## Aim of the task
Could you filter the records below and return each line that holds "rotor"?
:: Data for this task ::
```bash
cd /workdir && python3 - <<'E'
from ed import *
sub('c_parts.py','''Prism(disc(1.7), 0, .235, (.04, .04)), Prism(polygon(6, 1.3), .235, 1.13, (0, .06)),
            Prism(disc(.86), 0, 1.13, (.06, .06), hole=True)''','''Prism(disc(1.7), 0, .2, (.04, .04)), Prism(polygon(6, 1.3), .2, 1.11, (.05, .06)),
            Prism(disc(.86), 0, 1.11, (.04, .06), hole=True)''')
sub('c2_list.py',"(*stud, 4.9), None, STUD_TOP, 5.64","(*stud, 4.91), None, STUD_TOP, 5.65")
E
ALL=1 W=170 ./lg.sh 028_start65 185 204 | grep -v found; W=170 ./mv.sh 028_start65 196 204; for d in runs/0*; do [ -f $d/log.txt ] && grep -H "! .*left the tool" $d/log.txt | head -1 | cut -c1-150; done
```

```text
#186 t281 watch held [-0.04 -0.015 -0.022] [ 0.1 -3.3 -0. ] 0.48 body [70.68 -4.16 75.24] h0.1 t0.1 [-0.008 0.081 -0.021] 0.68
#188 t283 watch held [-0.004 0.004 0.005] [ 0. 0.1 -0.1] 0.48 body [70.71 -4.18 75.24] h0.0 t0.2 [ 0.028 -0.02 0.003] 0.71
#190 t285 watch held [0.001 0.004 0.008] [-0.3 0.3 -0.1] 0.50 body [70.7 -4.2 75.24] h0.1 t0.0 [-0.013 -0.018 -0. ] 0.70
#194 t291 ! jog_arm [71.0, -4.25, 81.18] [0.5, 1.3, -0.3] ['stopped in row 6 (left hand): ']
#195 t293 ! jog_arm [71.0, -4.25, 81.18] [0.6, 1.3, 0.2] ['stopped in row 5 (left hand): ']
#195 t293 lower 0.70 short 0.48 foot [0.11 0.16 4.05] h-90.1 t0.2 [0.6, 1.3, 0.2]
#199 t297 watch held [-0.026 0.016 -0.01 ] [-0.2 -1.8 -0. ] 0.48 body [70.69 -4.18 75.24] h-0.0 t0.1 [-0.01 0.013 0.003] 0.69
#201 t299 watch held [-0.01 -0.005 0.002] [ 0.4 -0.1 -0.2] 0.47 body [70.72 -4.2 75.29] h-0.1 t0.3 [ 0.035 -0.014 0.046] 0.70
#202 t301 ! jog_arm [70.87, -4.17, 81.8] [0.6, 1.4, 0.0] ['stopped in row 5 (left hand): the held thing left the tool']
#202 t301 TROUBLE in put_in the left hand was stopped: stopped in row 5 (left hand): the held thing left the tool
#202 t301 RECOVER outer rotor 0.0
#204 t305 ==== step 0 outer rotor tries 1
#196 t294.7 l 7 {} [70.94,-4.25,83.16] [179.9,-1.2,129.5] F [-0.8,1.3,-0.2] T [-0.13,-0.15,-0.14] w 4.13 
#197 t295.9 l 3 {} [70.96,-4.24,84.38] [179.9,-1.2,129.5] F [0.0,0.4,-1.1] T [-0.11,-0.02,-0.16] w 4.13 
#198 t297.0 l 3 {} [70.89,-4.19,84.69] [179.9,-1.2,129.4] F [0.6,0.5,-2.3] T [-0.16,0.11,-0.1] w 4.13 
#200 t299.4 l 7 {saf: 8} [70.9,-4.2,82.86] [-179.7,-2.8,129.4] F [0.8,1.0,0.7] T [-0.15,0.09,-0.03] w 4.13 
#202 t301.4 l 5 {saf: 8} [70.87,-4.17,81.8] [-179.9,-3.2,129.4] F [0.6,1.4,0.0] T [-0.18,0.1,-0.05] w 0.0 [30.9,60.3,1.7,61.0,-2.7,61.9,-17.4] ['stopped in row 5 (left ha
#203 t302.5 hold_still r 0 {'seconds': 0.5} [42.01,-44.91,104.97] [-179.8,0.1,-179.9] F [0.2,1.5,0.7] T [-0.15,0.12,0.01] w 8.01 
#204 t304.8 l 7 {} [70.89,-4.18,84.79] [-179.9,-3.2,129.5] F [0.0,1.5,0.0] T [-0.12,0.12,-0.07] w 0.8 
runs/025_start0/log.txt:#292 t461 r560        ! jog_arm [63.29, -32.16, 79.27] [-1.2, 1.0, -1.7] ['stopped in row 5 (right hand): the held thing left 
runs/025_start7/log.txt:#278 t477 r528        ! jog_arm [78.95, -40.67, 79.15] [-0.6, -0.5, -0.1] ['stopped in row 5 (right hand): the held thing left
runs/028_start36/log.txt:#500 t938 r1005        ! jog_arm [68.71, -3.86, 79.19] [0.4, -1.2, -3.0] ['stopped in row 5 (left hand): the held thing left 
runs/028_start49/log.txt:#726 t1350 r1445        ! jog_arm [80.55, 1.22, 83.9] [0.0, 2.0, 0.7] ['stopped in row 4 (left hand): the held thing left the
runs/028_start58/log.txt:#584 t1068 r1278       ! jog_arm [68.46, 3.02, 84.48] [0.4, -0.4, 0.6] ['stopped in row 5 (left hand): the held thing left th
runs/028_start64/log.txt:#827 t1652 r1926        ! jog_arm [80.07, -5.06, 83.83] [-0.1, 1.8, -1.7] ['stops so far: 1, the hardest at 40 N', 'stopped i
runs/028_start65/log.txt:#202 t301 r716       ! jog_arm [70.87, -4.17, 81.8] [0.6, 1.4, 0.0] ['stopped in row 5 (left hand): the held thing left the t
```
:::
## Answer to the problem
#202 t301 RECOVER outer rotor 0.0
#204 t305 ==== step 0 outer rotor tries 1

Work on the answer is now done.